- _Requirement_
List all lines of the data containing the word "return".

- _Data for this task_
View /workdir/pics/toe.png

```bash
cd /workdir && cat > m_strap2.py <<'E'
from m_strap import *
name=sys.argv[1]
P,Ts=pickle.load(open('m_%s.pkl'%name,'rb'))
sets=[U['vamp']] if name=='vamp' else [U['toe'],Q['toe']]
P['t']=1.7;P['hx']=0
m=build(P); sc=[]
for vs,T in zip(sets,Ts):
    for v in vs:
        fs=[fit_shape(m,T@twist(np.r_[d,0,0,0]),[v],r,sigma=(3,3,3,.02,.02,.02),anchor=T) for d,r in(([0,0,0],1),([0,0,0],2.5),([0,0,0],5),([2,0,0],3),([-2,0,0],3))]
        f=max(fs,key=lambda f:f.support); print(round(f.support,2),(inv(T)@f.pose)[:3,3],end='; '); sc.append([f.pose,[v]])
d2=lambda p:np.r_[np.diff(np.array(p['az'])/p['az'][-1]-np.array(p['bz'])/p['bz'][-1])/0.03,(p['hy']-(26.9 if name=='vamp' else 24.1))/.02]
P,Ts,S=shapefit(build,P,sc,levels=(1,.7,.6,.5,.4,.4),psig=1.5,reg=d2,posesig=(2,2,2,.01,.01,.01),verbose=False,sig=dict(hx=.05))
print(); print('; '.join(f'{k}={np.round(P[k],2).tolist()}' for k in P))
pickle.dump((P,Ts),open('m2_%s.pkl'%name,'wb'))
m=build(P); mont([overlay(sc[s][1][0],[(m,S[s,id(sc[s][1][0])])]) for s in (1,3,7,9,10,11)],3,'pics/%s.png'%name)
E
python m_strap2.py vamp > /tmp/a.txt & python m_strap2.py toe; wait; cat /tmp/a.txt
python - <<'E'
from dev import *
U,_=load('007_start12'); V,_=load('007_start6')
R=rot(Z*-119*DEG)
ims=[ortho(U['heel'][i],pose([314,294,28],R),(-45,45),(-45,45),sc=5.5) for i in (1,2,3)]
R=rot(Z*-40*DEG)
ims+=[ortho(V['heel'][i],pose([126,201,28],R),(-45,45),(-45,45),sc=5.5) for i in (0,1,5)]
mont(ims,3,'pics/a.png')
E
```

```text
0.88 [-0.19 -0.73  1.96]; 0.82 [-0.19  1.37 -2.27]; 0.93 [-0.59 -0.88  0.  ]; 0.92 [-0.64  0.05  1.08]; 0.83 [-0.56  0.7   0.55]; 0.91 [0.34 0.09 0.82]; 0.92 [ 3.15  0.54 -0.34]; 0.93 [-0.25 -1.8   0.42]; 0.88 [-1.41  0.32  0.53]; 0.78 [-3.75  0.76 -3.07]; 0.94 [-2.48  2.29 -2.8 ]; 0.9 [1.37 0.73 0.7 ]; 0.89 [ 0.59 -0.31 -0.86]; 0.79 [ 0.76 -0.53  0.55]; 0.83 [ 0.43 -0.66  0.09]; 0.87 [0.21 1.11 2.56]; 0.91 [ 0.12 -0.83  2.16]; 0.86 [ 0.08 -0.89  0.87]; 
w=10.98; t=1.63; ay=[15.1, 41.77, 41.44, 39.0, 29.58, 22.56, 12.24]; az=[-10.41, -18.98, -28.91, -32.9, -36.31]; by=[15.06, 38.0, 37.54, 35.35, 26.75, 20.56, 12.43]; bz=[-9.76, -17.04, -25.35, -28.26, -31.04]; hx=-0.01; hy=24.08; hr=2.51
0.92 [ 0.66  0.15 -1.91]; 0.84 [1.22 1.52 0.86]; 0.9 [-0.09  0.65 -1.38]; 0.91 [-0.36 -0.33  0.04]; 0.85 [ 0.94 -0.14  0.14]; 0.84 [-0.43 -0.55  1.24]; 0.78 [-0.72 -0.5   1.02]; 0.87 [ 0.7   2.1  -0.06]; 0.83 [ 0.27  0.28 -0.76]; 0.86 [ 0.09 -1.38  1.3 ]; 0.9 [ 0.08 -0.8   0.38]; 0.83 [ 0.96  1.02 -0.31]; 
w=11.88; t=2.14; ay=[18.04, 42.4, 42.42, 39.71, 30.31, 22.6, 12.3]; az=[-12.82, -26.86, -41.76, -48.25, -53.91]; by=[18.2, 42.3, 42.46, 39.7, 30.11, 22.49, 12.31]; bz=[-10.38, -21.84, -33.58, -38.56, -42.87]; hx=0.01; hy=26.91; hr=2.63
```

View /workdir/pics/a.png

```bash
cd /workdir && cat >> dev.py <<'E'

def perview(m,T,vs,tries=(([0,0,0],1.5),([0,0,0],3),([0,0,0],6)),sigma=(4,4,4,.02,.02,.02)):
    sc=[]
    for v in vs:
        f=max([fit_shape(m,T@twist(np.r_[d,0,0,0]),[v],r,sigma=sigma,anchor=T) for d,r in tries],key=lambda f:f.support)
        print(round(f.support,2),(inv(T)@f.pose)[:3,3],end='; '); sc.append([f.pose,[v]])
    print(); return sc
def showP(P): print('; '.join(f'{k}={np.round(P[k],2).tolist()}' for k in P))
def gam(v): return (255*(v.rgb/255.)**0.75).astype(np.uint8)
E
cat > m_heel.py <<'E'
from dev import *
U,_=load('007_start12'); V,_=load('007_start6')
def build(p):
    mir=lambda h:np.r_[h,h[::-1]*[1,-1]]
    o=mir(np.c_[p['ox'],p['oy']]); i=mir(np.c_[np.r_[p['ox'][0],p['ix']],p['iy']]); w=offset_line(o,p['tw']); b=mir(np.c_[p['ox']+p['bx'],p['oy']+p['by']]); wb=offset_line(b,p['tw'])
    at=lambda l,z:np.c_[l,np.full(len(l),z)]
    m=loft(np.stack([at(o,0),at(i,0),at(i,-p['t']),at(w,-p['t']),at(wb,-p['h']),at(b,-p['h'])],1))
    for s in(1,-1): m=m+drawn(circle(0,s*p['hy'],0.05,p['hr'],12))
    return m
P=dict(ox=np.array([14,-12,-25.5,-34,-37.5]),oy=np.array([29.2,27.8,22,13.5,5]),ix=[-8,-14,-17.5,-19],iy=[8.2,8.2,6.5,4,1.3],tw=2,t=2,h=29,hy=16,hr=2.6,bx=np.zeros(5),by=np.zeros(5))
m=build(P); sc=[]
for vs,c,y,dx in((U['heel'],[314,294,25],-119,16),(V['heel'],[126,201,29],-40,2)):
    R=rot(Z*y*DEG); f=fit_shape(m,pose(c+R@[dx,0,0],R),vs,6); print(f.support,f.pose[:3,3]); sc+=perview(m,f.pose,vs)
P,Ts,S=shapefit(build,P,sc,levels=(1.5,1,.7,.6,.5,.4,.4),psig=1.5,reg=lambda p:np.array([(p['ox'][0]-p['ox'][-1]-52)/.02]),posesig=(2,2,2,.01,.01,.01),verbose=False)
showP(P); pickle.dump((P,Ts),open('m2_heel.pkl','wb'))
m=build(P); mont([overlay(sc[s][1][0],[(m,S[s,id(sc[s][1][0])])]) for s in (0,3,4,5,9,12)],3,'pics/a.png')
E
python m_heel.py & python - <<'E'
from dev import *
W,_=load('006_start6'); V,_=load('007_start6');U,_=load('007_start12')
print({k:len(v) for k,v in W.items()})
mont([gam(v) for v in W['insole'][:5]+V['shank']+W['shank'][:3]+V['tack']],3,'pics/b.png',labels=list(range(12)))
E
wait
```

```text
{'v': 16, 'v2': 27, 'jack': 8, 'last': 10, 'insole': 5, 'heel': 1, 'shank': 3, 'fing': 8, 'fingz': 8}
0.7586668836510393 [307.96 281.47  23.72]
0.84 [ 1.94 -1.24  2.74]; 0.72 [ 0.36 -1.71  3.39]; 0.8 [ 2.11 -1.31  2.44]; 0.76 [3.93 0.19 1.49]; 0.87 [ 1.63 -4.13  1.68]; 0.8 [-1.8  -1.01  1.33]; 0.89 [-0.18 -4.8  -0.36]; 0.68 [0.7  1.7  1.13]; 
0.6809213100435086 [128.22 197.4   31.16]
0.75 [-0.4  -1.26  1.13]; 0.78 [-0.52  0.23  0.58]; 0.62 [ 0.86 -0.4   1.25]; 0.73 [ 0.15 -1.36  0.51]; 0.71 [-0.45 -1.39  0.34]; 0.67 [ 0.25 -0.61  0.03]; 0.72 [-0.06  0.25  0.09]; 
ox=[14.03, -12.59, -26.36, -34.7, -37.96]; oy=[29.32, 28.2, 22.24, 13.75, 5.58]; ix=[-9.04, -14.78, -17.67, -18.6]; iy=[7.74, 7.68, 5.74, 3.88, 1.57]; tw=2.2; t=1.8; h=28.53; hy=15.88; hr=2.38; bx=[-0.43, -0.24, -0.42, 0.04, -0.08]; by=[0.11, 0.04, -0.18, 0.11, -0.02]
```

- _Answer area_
    print(); return sc
def gam(v): return (255*(v.rgb/255.)**0.75).astype(np.uint8)
    return m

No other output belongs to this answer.